Claiming homosexuality as sin is dehumanizing and dishonest. It stops conversations, burns bridges, and compromises Christians' ability to live out the gospel and love our neighbors well.
- Straight and cisgender Christians are the most trustworthy authorities on sexuality and interpretation and that queer theology isn't an entire discipline centering other voices, perspectives, and expressions of deep faith.
Homosexuality isn't some abstract political issue. People matter. Language matters. Sin matters, but that's true individually, communally, and systemically. We're hardly closing our doors to the self-righteous among us and are barely scratching the surface of recognizing the Church's historical, ongoing, sinful contributions to rampant homophobia, harm, and discrimination, so why have parts of the Church elevated homosexuality to its deal-breaking, flagship sin?
The gay, bisexual, transgender, nonbinary, and intersex men and women within our churches and communities aren't projects to fix but our siblings, co-members of one Body of Christ. The last thing that Christians are called to do is drive people away from Jesus with careless rhetoric, easy answers, and lack of grace.
If Christians truly desire to be faithful to Christ, we must be known by our love above anything else. Straight, cisgender Christians have had more than enough to say about the sexuality and lives of those who hold far less structural power for far too long. Let's love our neighbors by listening better and remembering that Jesus had not one word to say about homosexuality.
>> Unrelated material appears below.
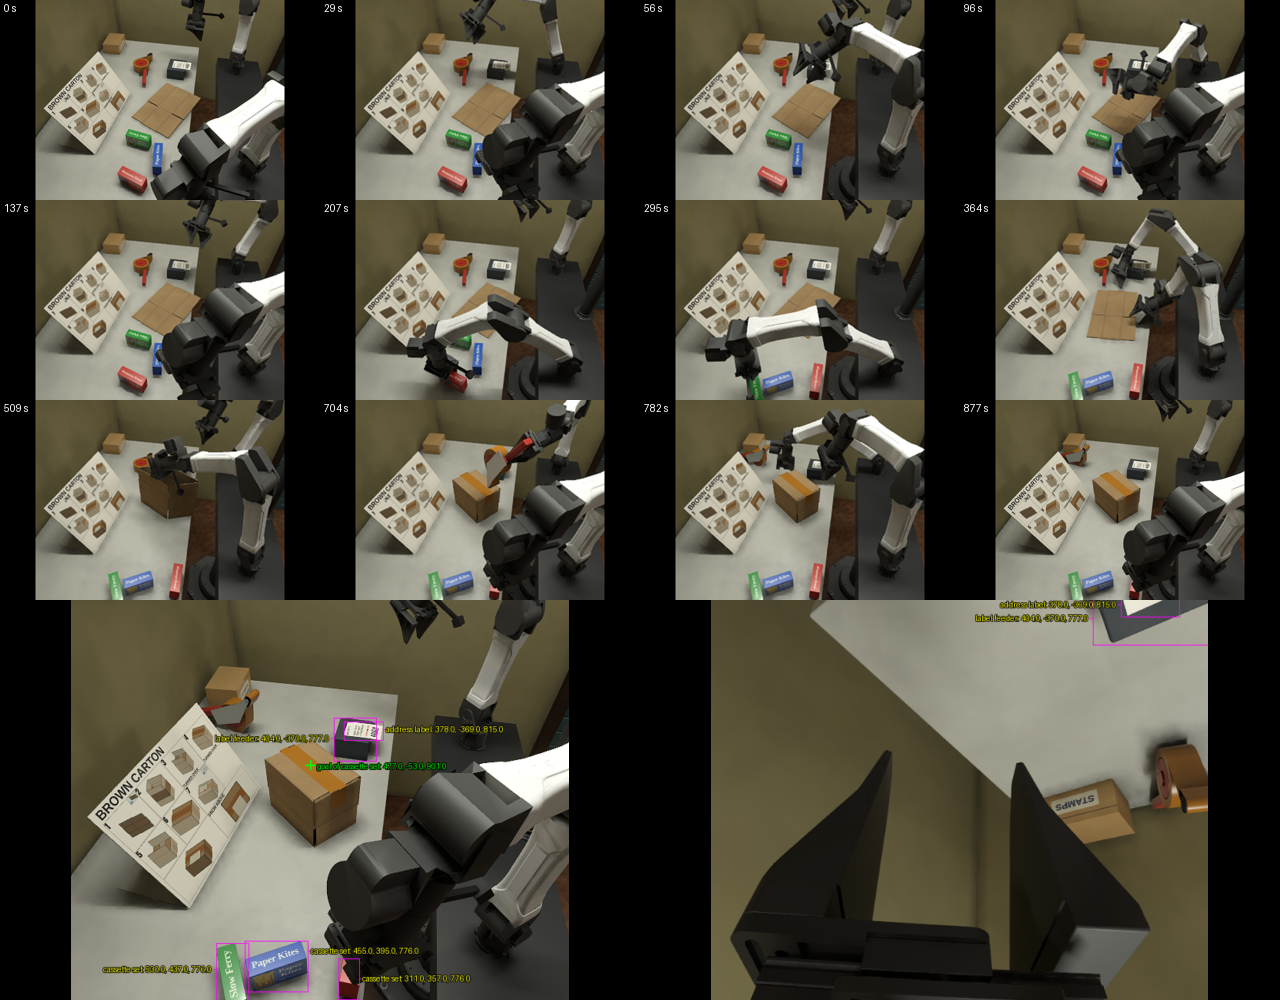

Many churches are realizing that loving means supporting equal rights and marriage equality, and that legislating theology from the halls of power is a far cry from where Jesus dwells at the margins. Christ's love ought to be fleshed out among us first, infusing and transforming our own hearts and communities with new life.
As we practice listening, humility, and faith together, may we learn what it looks like to honor God and one another with our language, our love, and our lives.